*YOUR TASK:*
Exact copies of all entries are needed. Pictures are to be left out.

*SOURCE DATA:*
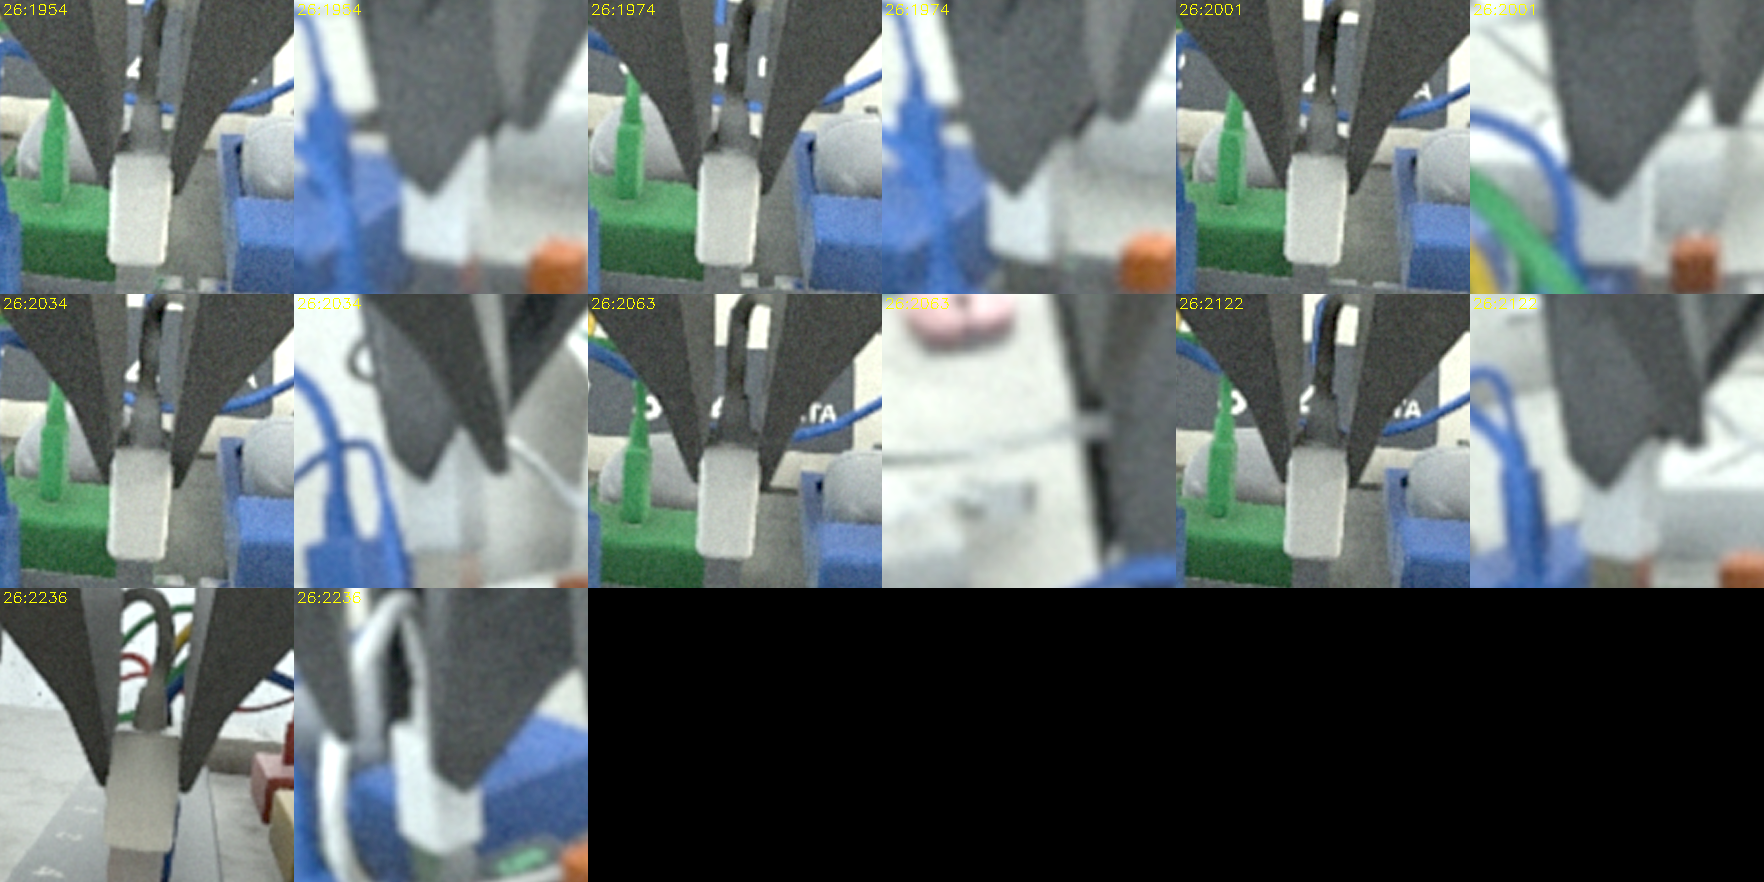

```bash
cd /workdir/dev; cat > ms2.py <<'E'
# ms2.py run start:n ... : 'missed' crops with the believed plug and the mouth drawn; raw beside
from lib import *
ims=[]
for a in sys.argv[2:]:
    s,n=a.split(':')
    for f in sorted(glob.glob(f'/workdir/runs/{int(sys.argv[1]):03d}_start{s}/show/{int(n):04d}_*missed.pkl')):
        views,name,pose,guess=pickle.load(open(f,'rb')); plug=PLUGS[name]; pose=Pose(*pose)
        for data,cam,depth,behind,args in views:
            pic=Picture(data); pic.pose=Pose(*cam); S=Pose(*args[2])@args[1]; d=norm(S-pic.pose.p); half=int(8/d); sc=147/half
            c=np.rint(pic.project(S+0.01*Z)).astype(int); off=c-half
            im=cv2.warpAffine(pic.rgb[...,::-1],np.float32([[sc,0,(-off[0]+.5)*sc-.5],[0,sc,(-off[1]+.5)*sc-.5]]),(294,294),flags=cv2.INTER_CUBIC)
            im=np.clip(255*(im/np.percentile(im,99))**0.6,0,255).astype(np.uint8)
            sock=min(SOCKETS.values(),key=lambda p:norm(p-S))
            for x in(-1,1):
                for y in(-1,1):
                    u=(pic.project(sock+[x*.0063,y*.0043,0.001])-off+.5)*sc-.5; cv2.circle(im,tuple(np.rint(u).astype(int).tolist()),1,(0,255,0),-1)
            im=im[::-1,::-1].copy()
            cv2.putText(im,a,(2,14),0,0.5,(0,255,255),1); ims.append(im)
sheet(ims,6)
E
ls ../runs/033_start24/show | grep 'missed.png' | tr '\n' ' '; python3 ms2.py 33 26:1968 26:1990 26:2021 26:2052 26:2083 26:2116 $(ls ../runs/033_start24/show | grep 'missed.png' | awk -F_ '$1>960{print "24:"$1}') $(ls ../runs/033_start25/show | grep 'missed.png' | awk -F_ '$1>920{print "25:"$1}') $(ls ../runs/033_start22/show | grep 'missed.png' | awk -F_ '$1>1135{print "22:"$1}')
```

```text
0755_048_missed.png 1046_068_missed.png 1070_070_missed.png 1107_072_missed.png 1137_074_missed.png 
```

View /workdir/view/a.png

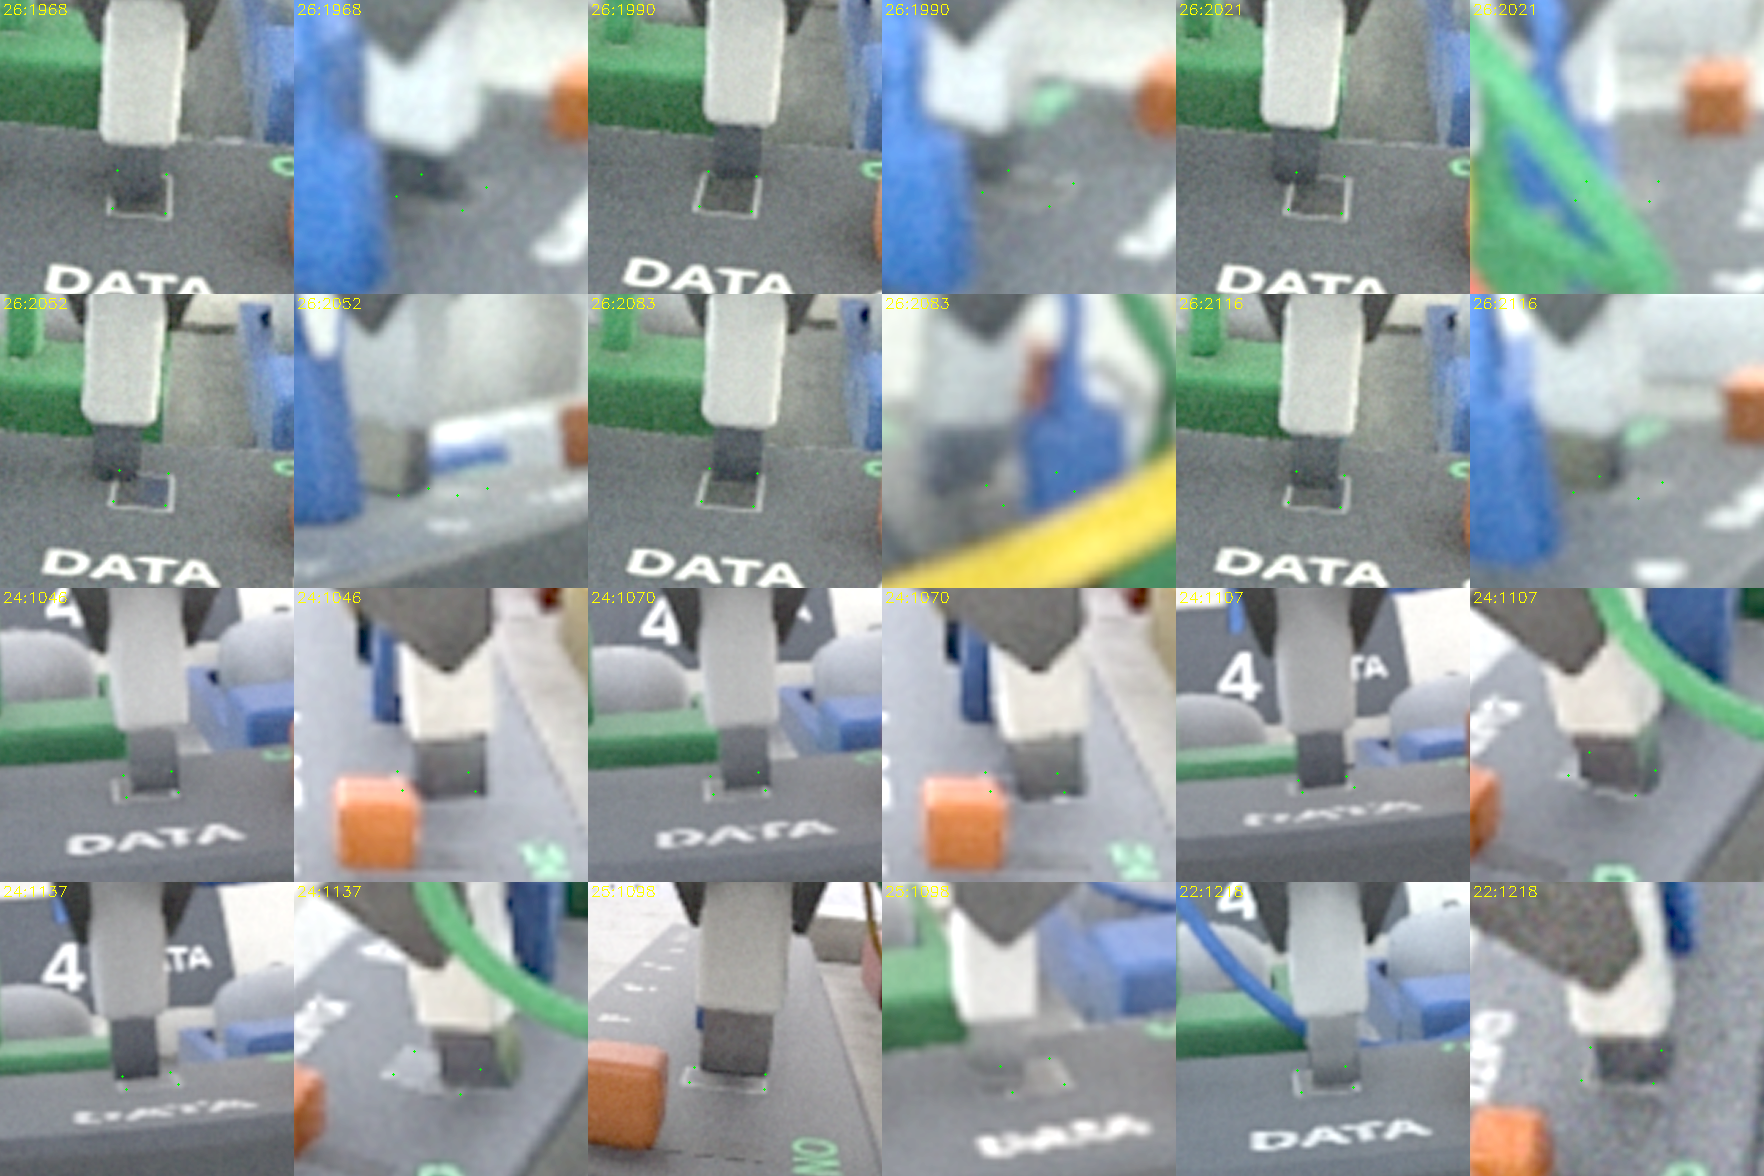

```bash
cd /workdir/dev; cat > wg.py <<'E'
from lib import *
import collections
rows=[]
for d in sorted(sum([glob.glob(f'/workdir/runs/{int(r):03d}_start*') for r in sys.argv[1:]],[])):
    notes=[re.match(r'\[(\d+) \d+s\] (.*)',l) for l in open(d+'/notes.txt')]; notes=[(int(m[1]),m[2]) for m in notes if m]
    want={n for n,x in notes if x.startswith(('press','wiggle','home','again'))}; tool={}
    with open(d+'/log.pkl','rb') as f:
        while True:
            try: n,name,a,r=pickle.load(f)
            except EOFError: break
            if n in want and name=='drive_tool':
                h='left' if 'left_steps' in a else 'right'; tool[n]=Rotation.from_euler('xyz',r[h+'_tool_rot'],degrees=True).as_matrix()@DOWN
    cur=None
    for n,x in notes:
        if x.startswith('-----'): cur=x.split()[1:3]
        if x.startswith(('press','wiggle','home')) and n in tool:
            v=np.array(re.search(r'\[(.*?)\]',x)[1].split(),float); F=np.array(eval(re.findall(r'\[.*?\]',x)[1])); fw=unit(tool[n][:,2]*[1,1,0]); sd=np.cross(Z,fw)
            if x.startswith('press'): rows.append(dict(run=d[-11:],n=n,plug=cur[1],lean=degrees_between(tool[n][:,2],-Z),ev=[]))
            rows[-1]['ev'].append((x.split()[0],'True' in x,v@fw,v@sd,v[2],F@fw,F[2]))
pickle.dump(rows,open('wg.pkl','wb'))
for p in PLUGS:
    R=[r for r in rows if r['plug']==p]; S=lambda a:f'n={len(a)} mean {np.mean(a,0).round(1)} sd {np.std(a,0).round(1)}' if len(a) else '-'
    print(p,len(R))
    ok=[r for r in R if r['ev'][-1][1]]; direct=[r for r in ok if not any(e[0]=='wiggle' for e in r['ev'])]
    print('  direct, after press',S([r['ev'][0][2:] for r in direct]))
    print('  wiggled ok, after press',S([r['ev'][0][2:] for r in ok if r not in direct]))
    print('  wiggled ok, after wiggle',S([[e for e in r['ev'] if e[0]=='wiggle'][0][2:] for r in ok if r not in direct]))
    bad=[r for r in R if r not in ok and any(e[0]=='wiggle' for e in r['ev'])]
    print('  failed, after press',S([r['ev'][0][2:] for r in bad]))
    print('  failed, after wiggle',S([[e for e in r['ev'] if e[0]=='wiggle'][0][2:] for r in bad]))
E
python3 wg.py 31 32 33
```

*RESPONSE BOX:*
```bash
cd /workdir/dev; cat > ms2.py <<'E'
# ms2.py run start:n ... : 'missed' crops with the believed plug and the mouth drawn; raw beside
from lib import *
ims=[]
for a in sys.argv[2:]:
    s,n=a.split(':')
    for f in sorted(glob.glob(f'/workdir/runs/{int(sys.argv[1]):03d}_start{s}/show/{int(n):04d}_*missed.pkl')):
        views,name,pose,guess=pickle.load(open(f,'rb')); plug=PLUGS[name]; pose=Pose(*pose)
        for data,cam,depth,behind,args in views:
            pic=Picture(data); pic.pose=Pose(*cam); S=Pose(*args[2])@args[1]; d=norm(S-pic.pose.p); half=int(8/d); sc=147/half
            c=np.rint(pic.project(S+0.01*Z)).astype(int); off=c-half
            im=cv2.warpAffine(pic.rgb[...,::-1],np.float32([[sc,0,(-off[0]+.5)*sc-.5],[0,sc,(-off[1]+.5)*sc-.5]]),(294,294),flags=cv2.INTER_CUBIC)
            im=np.clip(255*(im/np.percentile(im,99))**0.6,0,255).astype(np.uint8)
            sock=min(SOCKETS.values(),key=lambda p:norm(p-S))
            for x in(-1,1):
                for y in(-1,1):
                    u=(pic.project(sock+[x*.0063,y*.0043,0.001])-off+.5)*sc-.5; cv2.circle(im,tuple(np.rint(u).astype(int).tolist()),1,(0,255,0),-1)
            im=im[::-1,::-1].copy()
            cv2.putText(im,a,(2,14),0,0.5,(0,255,255),1); ims.append(im)
sheet(ims,6)
E
ls ../runs/033_start24/show | grep 'missed.png' | tr '\n' ' '; python3 ms2.py 33 26:1968 26:1990 26:2021 26:2052 26:2083 26:2116 $(ls ../runs/033_start24/show | grep 'missed.png' | awk -F_ '$1>960{print "24:"$1}') $(ls ../runs/033_start25/show | grep 'missed.png' | awk -F_ '$1>920{print "25:"$1}') $(ls ../runs/033_start22/show | grep 'missed.png' | awk -F_ '$1>1135{print "22:"$1}')
```

```text
0755_048_missed.png 1046_068_missed.png 1070_070_missed.png 1107_072_missed.png 1137_074_missed.png 
```

View /workdir/view/a.png


```bash
cd /workdir/dev; cat > wg.py <<'E'
from lib import *
import collections
rows=[]
for d in sorted(sum([glob.glob(f'/workdir/runs/{int(r):03d}_start*') for r in sys.argv[1:]],[])):
    notes=[re.match(r'\[(\d+) \d+s\] (.*)',l) for l in open(d+'/notes.txt')]; notes=[(int(m[1]),m[2]) for m in notes if m]
    want={n for n,x in notes if x.startswith(('press','wiggle','home','again'))}; tool={}
    with open(d+'/log.pkl','rb') as f:
        while True:
            try: n,name,a,r=pickle.load(f)
            except EOFError: break
            if n in want and name=='drive_tool':
                h='left' if 'left_steps' in a else 'right'; tool[n]=Rotation.from_euler('xyz',r[h+'_tool_rot'],degrees=True).as_matrix()@DOWN
    cur=None
    for n,x in notes:
        if x.startswith('-----'): cur=x.split()[1:3]
        if x.startswith(('press','wiggle','home')) and n in tool:
            v=np.array(re.search(r'\[(.*?)\]',x)[1].split(),float); F=np.array(eval(re.findall(r'\[.*?\]',x)[1])); fw=unit(tool[n][:,2]*[1,1,0]); sd=np.cross(Z,fw)
            if x.startswith('press'): rows.append(dict(run=d[-11:],n=n,plug=cur[1],lean=degrees_between(tool[n][:,2],-Z),ev=[]))
            rows[-1]['ev'].append((x.split()[0],'True' in x,v@fw,v@sd,v[2],F@fw,F[2]))
pickle.dump(rows,open('wg.pkl','wb'))
for p in PLUGS:
    R=[r for r in rows if r['plug']==p]; S=lambda a:f'n={len(a)} mean {np.mean(a,0).round(1)} sd {np.std(a,0).round(1)}' if len(a) else '-'
    print(p,len(R))
    ok=[r for r in R if r['ev'][-1][1]]; direct=[r for r in ok if not any(e[0]=='wiggle' for e in r['ev'])]
    print('  direct, after press',S([r['ev'][0][2:] for r in direct]))
    print('  wiggled ok, after press',S([r['ev'][0][2:] for r in ok if r not in direct]))
    print('  wiggled ok, after wiggle',S([[e for e in r['ev'] if e[0]=='wiggle'][0][2:] for r in ok if r not in direct]))
    bad=[r for r in R if r not in ok and any(e[0]=='wiggle' for e in r['ev'])]
    print('  failed, after press',S([r['ev'][0][2:] for r in bad]))
    print('  failed, after wiggle',S([[e for e in r['ev'] if e[0]=='wiggle'][0][2:] for r in bad]))
E
python3 wg.py 31 32 33
```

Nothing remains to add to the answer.